Saturday, September 20, 2014

Behind Every Crime a Personal Tragedy Lies Hidden


With all the talking heads exploiting the crimes of famous people with their fake indignation and false moralization that reinforces peoples repression and the fears of resolving it to just benefit themselves makes my blood boil. Because as long one's repression goes unresolved these crimes will be repeated sooner or later in one form or another.
I could not agree more with Alice Miller words below:
"I have no doubt that behind every crime a personal tragedy lies hidden. If we were to investigate such events and their backgrounds more closely, we might be able to do more to prevent crimes than
we do now with our indignation and moralizing. Perhaps someone will say: But not everyone who was a battered child becomes a murderer; otherwise, many more people would be murderers. That is true. However, humankind is in dire enough straits these days that this should not remain an academic question. Moreover, we never know how a child will and must react to the injustice he or she has suffered-there are innumerable "techniques" for dealing with it. We don't yet know, above all, what the world might be like if children were to grow up without being subjected to humiliation, if parents would respect them and take them seriously as persons. In any case, I don't know of a single person who enjoyed this respect* as a child and then as an adult had the need to put other human beings to death. * By respect for a child, I don't mean a "permissive" upbringing,which is often a form of indoctrination itself and thus shows a disregard for the child's own world.

We are still barely conscious of how harmful it is to treat children in a degrading manner. Treating them with respect and recognizing the consequences of their being humiliated are by no means intellectual matters; otherwise, their importance would long since have been generally recognized.

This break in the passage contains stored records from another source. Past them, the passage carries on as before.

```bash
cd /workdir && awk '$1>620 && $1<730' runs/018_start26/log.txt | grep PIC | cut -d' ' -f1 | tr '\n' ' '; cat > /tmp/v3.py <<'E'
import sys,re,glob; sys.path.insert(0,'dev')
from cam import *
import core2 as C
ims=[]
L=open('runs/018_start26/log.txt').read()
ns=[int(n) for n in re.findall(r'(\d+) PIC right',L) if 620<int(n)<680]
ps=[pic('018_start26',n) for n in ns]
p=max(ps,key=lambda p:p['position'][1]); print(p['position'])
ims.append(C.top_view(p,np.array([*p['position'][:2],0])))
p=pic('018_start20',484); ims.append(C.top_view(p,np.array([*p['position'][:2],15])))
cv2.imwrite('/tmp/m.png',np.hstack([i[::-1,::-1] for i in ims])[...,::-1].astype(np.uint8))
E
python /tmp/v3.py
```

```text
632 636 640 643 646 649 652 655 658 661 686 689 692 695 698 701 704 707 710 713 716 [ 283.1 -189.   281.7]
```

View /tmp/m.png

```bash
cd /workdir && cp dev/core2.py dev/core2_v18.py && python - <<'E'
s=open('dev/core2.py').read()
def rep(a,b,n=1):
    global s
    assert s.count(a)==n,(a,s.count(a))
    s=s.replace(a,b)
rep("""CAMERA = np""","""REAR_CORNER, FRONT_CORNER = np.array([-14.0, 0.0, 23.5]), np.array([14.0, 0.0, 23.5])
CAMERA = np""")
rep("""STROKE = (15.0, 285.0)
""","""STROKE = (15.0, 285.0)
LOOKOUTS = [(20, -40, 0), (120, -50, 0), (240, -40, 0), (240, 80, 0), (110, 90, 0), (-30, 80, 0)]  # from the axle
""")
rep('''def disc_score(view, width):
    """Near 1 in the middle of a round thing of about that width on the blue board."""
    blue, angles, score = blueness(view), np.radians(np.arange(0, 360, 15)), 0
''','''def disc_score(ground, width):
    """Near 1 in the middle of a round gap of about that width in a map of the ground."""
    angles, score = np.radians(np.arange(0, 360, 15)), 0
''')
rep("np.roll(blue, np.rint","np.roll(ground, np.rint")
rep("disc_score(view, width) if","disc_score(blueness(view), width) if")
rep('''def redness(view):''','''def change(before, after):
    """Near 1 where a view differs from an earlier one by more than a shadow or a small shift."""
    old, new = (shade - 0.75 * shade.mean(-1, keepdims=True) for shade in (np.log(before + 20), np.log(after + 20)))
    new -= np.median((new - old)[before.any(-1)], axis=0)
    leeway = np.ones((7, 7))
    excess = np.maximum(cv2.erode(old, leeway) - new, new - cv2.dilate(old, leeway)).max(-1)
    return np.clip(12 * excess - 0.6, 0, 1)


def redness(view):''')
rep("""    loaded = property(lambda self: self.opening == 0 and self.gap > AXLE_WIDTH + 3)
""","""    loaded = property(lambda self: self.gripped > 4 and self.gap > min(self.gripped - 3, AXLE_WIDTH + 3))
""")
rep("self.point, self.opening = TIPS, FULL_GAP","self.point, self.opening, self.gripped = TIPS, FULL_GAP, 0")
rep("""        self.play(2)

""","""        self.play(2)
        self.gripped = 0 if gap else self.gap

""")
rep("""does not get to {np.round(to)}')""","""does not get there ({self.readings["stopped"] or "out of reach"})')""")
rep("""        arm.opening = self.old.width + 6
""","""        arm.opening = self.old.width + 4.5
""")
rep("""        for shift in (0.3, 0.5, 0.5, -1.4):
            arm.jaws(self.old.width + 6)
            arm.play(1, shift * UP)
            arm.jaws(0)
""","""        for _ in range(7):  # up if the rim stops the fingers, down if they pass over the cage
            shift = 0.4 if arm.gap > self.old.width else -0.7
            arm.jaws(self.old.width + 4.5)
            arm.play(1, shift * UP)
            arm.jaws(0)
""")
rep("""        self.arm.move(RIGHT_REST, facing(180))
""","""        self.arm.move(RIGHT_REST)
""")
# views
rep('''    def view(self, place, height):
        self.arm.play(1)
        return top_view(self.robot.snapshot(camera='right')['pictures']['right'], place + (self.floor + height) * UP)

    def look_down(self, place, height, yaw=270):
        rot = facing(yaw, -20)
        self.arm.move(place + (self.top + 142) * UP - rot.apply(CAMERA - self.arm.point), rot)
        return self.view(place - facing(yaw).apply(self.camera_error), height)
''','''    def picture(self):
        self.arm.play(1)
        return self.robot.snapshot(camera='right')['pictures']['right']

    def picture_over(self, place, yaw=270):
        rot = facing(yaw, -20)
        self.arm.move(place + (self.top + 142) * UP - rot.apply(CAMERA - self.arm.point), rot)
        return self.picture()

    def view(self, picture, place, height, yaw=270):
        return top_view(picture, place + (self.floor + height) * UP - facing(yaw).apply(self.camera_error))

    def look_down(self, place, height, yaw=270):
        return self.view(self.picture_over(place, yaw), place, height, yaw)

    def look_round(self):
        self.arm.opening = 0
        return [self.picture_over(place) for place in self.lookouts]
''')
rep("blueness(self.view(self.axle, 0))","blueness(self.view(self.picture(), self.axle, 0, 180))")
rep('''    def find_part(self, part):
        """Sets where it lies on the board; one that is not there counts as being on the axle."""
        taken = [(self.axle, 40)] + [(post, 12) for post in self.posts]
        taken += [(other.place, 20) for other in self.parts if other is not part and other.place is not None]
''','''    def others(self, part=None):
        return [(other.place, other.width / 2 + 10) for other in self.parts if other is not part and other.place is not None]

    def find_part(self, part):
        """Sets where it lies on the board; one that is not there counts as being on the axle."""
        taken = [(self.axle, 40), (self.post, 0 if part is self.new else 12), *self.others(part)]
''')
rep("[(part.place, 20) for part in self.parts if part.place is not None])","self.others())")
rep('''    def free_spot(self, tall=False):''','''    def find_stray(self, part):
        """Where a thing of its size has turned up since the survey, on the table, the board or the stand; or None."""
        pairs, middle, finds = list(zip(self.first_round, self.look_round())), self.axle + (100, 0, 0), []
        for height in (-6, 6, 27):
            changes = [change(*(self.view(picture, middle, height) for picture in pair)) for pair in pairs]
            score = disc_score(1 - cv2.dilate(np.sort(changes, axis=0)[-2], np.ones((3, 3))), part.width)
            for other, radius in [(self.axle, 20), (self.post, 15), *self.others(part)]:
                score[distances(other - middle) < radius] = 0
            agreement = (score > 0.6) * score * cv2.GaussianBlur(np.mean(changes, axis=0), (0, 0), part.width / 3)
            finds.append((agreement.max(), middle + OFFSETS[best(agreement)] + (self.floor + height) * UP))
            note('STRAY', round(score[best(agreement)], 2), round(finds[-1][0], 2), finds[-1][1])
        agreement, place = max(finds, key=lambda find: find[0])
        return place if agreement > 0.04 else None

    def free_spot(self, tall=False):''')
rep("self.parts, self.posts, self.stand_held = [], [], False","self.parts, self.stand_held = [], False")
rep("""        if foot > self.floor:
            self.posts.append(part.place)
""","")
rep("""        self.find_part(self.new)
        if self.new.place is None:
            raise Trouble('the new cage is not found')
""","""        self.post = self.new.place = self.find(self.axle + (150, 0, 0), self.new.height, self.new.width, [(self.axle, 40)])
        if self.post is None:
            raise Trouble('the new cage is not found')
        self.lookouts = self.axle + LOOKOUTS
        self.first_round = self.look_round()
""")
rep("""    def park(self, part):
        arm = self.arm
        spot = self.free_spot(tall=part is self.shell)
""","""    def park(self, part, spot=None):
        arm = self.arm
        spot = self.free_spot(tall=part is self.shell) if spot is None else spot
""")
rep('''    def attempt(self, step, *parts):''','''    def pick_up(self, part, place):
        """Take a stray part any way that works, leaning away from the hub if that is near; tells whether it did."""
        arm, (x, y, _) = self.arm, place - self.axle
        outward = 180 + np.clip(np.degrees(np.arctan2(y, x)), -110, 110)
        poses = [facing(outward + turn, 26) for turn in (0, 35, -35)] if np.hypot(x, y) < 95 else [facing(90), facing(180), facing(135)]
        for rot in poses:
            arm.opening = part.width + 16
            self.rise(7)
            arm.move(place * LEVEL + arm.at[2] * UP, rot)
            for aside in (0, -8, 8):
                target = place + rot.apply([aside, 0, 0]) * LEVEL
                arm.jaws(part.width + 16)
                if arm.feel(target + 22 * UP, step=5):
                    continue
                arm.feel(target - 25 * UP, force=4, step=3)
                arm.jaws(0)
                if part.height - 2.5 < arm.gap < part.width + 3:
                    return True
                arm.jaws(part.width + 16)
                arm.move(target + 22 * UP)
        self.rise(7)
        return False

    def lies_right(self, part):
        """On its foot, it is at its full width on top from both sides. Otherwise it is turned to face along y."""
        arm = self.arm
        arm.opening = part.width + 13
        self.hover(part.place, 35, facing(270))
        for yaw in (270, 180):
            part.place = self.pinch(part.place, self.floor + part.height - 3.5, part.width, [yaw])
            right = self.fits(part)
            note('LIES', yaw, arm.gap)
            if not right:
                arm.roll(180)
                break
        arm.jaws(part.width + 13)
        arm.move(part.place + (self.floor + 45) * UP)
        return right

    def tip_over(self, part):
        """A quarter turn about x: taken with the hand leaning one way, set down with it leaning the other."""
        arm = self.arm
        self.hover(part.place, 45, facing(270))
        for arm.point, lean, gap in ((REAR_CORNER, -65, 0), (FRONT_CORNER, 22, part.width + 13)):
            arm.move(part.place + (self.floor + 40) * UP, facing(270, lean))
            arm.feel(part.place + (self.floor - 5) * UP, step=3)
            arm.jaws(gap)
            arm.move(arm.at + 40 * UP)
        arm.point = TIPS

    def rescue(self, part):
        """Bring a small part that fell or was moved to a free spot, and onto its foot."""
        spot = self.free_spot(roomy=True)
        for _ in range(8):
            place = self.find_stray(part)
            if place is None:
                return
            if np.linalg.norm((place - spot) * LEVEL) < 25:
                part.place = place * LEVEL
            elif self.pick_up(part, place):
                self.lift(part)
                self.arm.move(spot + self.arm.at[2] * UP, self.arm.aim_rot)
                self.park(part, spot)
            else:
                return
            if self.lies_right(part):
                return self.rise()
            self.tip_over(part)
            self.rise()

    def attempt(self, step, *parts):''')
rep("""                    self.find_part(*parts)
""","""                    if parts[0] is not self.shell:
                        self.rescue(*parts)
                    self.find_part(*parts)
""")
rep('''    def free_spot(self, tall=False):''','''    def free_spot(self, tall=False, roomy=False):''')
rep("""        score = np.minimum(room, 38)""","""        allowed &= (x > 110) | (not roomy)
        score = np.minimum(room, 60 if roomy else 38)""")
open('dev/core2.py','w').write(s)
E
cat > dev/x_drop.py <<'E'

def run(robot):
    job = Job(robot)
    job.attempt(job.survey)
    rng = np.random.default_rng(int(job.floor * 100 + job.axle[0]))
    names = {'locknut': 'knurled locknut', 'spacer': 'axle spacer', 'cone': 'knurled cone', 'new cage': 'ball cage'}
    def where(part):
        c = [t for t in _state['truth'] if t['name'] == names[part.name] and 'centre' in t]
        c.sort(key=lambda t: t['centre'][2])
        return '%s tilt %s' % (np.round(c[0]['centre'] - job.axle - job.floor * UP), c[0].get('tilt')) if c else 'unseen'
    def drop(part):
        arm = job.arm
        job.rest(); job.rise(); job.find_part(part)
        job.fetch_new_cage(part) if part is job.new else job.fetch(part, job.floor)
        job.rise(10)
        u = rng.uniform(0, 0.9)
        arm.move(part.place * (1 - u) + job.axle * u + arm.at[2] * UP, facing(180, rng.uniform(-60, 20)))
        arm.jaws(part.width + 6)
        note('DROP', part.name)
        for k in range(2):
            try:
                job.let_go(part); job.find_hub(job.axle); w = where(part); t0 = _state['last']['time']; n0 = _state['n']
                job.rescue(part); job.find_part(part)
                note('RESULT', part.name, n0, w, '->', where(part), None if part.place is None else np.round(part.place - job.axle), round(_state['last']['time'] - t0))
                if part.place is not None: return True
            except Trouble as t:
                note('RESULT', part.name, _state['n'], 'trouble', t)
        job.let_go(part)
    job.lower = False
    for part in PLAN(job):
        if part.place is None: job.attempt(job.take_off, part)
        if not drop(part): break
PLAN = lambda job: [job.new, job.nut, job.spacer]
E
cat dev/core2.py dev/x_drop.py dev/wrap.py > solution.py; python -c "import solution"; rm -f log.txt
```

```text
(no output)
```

To empathize with what a child is feeling when he or she is defenseless, hurt, or humiliated is like suddenly seeing in a mirror the suffering of one's own childhood, something many people must ward off out of fear while others can accept it with mourning. People who have mourned in this way understand more about the dynamics of the psyche than they could ever have learned from books.

The persecution of people of Jewish background, the necessity of proving "racial purity" as far back as one's grandparents, the tailoring of prohibitions to the degree of an individual's demonstrable "racial purity"--all this is grotesque only at first glance. For its significance becomes plain once we realize that in terms of Hitler's unconscious fantasies it is an intensified expression of two very powerful tendencies. On the one hand, his father was the hated Jew whom he could despise and persecute, frighten and threaten with regulations, because his father would also have been affected by the racial laws if he had still been alive. At the same time--and this is the other tendency--the racial laws were meant to mark Adolf's final break with his father and his background. In addition to revenge, the tormenting uncertainty about the Hitler family was an important motive for the racial laws: the whole nation had to trace its "purity" back to the third generation because Adolf Hitler would have liked to know with certainty who his grandfather was. Above all, the Jew became the bearer of all the evil and despicable traits the child had ever observed in his father. In Hitler's view, the Jews were characterized by a specific mixture of Lucifer-like grandeur and superiority (world Jewry and its readiness to destroy the entire world) on the one hand and ugliness and ludicrous weakness and infirmity on the other. This view reflects the omnipotence even the weakest father exercises over his child, seen in Hitler's case in the wild rages of the insecure customs official who succeeded in destroying his son's world.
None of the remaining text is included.